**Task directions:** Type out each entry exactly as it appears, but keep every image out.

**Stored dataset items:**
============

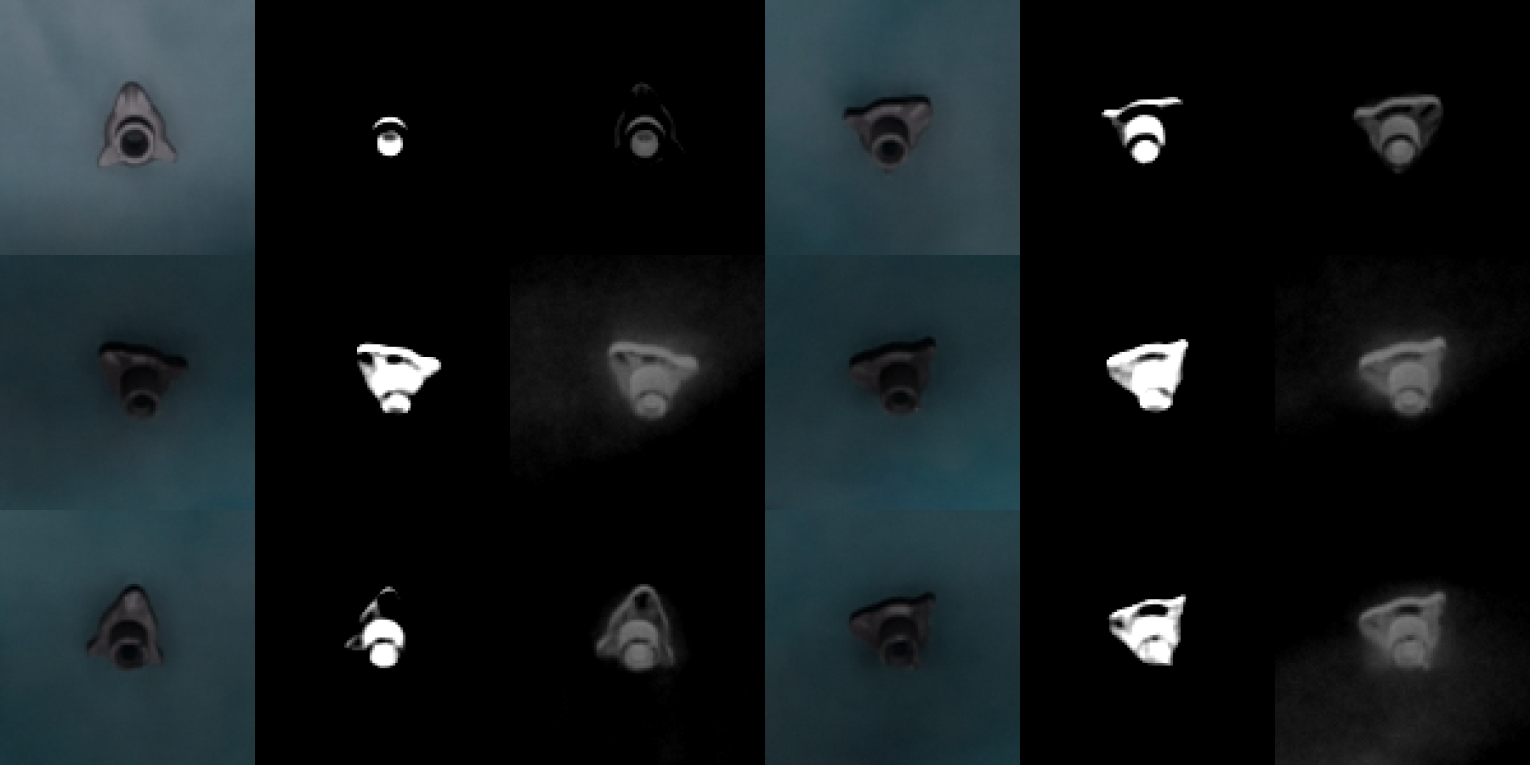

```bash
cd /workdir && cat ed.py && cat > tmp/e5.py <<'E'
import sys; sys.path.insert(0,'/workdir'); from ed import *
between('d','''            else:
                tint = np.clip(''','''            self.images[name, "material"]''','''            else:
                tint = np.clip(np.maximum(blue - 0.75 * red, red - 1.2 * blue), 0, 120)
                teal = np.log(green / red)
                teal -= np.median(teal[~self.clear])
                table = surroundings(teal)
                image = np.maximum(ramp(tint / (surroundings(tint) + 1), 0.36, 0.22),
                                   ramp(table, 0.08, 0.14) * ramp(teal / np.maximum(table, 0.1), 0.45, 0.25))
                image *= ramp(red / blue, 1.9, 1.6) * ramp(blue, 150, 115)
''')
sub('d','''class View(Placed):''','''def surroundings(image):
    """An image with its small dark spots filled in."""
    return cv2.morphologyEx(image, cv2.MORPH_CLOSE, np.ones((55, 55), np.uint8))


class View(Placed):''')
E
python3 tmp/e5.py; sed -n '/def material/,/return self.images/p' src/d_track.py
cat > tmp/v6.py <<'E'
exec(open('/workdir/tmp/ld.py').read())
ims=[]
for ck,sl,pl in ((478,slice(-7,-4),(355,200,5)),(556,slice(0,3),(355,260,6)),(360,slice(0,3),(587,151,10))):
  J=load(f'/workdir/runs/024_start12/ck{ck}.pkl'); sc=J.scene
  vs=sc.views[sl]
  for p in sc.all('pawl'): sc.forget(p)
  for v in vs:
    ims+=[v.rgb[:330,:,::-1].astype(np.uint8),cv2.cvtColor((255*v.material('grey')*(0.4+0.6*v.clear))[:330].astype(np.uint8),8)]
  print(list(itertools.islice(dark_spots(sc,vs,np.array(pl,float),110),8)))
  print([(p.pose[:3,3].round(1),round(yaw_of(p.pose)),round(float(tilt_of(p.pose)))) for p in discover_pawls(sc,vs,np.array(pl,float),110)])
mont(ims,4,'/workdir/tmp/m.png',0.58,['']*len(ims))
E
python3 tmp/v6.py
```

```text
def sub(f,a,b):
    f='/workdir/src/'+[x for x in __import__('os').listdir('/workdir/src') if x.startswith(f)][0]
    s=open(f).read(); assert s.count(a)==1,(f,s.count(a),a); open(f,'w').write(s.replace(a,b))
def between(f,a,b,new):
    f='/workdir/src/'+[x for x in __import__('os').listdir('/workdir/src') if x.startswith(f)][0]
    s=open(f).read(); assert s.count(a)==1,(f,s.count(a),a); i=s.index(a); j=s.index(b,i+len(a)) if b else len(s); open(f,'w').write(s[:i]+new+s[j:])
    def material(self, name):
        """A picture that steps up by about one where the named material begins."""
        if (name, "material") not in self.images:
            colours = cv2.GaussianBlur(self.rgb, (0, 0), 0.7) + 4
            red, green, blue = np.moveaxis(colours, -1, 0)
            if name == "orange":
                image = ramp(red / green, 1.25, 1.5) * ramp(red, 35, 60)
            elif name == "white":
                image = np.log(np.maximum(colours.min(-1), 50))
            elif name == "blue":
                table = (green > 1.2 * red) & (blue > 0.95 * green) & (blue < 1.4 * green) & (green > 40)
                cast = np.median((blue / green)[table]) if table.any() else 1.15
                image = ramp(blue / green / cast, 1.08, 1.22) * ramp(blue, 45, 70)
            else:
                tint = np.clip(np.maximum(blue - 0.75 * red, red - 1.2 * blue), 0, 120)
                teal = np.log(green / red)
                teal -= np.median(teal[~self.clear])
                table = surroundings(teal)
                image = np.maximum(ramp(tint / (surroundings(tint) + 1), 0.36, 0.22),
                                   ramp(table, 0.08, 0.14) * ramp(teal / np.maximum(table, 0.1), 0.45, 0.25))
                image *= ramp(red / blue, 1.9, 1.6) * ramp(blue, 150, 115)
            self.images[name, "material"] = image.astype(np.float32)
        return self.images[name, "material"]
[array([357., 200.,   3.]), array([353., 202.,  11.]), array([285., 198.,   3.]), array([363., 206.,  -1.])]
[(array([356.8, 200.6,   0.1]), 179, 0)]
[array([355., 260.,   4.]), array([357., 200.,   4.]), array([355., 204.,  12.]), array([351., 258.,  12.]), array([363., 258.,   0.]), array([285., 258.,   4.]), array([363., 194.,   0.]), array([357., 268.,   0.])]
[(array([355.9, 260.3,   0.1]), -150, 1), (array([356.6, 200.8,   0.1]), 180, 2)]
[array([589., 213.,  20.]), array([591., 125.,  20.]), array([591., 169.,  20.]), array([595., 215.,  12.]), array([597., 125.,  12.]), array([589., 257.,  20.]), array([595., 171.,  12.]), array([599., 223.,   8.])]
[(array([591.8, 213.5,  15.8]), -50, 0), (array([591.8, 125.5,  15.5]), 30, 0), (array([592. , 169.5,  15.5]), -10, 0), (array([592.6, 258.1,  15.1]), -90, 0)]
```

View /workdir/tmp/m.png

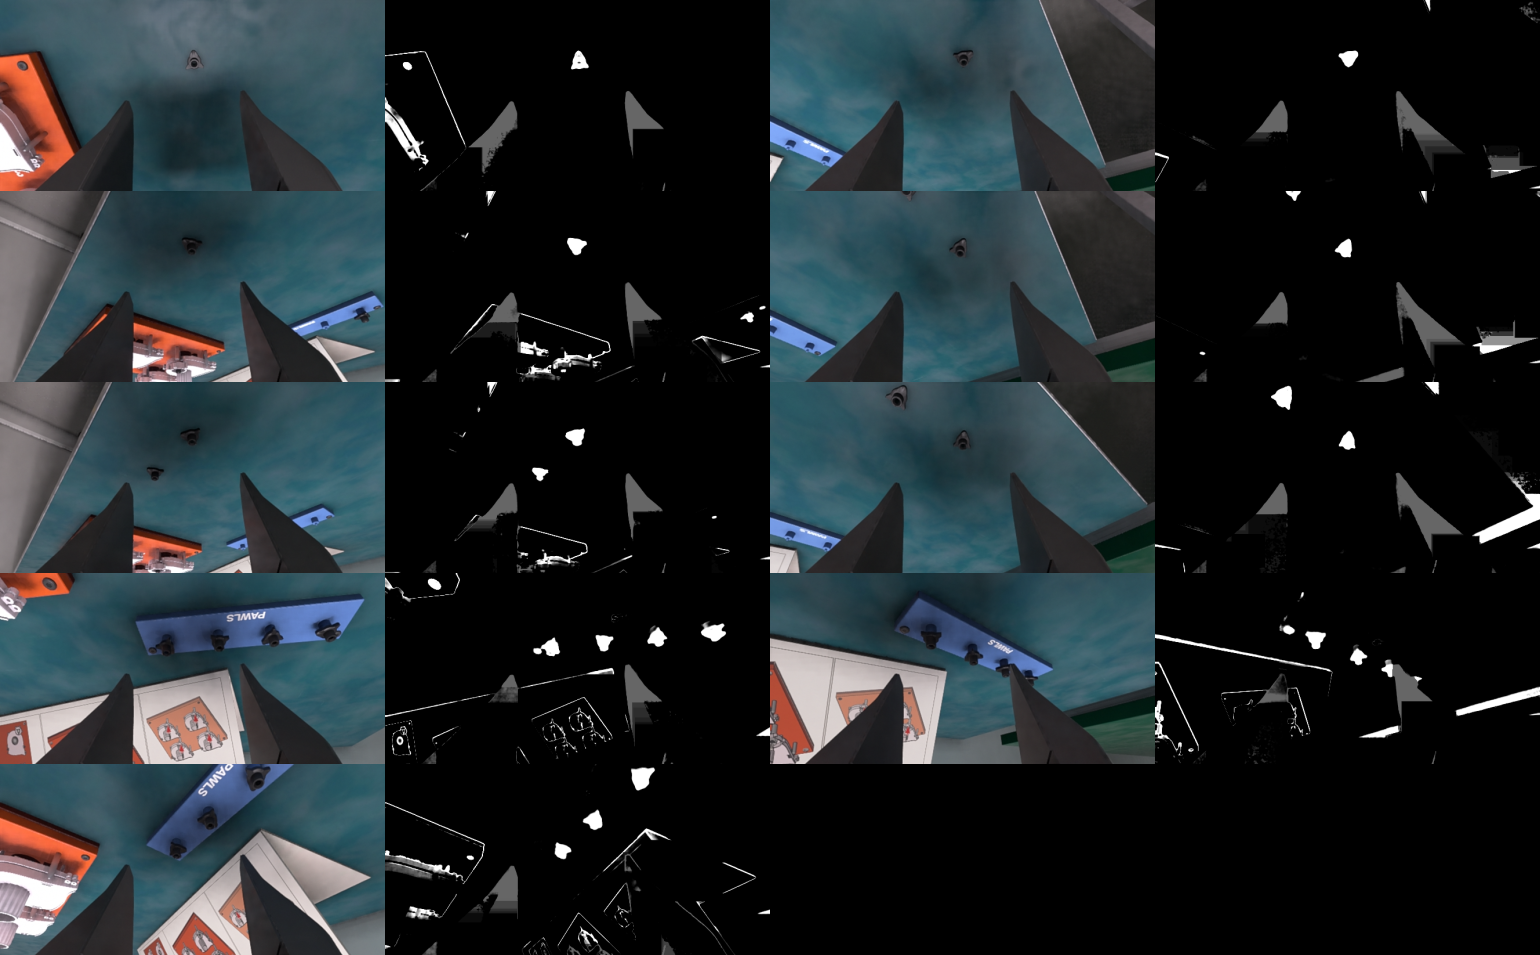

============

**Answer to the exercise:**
```bash
cd /workdir && cat ed.py && cat > tmp/e5.py <<'E'
import sys; sys.path.insert(0,'/workdir'); from ed import *
between('d','''            else:
                tint = np.clip(''','''            self.images[name, "material"]''','''            else:
                tint = np.clip(np.maximum(blue - 0.75 * red, red - 1.2 * blue), 0, 120)
                teal = np.log(green / red)
                teal -= np.median(teal[~self.clear])
                table = surroundings(teal)
                image = np.maximum(ramp(tint / (surroundings(tint) + 1), 0.36, 0.22),
                                   ramp(table, 0.08, 0.14) * ramp(teal / np.maximum(table, 0.1), 0.45, 0.25))
                image *= ramp(red / blue, 1.9, 1.6) * ramp(blue, 150, 115)
''')
sub('d','''class View(Placed):''','''def surroundings(image):
    """An image with its small dark spots filled in."""
    return cv2.morphologyEx(image, cv2.MORPH_CLOSE, np.ones((55, 55), np.uint8))


class View(Placed):''')
E
python3 tmp/e5.py; sed -n '/def material/,/return self.images/p' src/d_track.py
cat > tmp/v6.py <<'E'
exec(open('/workdir/tmp/ld.py').read())
ims=[]
for ck,sl,pl in ((478,slice(-7,-4),(355,200,5)),(556,slice(0,3),(355,260,6)),(360,slice(0,3),(587,151,10))):
  J=load(f'/workdir/runs/024_start12/ck{ck}.pkl'); sc=J.scene
  vs=sc.views[sl]
  for p in sc.all('pawl'): sc.forget(p)
  for v in vs:
    ims+=[v.rgb[:330,:,::-1].astype(np.uint8),cv2.cvtColor((255*v.material('grey')*(0.4+0.6*v.clear))[:330].astype(np.uint8),8)]
  print(list(itertools.islice(dark_spots(sc,vs,np.array(pl,float),110),8)))
  print([(p.pose[:3,3].round(1),round(yaw_of(p.pose)),round(float(tilt_of(p.pose)))) for p in discover_pawls(sc,vs,np.array(pl,float),110)])
mont(ims,4,'/workdir/tmp/m.png',0.58,['']*len(ims))
E
python3 tmp/v6.py
```

```text
def sub(f,a,b):
    f='/workdir/src/'+[x for x in __import__('os').listdir('/workdir/src') if x.startswith(f)][0]
    s=open(f).read(); assert s.count(a)==1,(f,s.count(a),a); open(f,'w').write(s.replace(a,b))
def between(f,a,b,new):
    f='/workdir/src/'+[x for x in __import__('os').listdir('/workdir/src') if x.startswith(f)][0]
    s=open(f).read(); assert s.count(a)==1,(f,s.count(a),a); i=s.index(a); j=s.index(b,i+len(a)) if b else len(s); open(f,'w').write(s[:i]+new+s[j:])
    def material(self, name):
        """A picture that steps up by about one where the named material begins."""
        if (name, "material") not in self.images:
            colours = cv2.GaussianBlur(self.rgb, (0, 0), 0.7) + 4
            red, green, blue = np.moveaxis(colours, -1, 0)
            if name == "orange":
                image = ramp(red / green, 1.25, 1.5) * ramp(red, 35, 60)
            elif name == "white":
                image = np.log(np.maximum(colours.min(-1), 50))
            elif name == "blue":
                table = (green > 1.2 * red) & (blue > 0.95 * green) & (blue < 1.4 * green) & (green > 40)
                cast = np.median((blue / green)[table]) if table.any() else 1.15
                image = ramp(blue / green / cast, 1.08, 1.22) * ramp(blue, 45, 70)
            else:
                tint = np.clip(np.maximum(blue - 0.75 * red, red - 1.2 * blue), 0, 120)
                teal = np.log(green / red)
                teal -= np.median(teal[~self.clear])
                table = surroundings(teal)
                image = np.maximum(ramp(tint / (surroundings(tint) + 1), 0.36, 0.22),
                                   ramp(table, 0.08, 0.14) * ramp(teal / np.maximum(table, 0.1), 0.45, 0.25))
                image *= ramp(red / blue, 1.9, 1.6) * ramp(blue, 150, 115)
            self.images[name, "material"] = image.astype(np.float32)
        return self.images[name, "material"]
[array([357., 200.,   3.]), array([353., 202.,  11.]), array([285., 198.,   3.]), array([363., 206.,  -1.])]
[(array([356.8, 200.6,   0.1]), 179, 0)]
[array([355., 260.,   4.]), array([357., 200.,   4.]), array([355., 204.,  12.]), array([351., 258.,  12.]), array([363., 258.,   0.]), array([285., 258.,   4.]), array([363., 194.,   0.]), array([357., 268.,   0.])]
[(array([355.9, 260.3,   0.1]), -150, 1), (array([356.6, 200.8,   0.1]), 180, 2)]
[array([589., 213.,  20.]), array([591., 125.,  20.]), array([591., 169.,  20.]), array([595., 215.,  12.]), array([597., 125.,  12.]), array([589., 257.,  20.]), array([595., 171.,  12.]), array([599., 223.,   8.])]
[(array([591.8, 213.5,  15.8]), -50, 0), (array([591.8, 125.5,  15.5]), 30, 0), (array([592. , 169.5,  15.5]), -10, 0), (array([592.6, 258.1,  15.1]), -90, 0)]
```

View /workdir/tmp/m.png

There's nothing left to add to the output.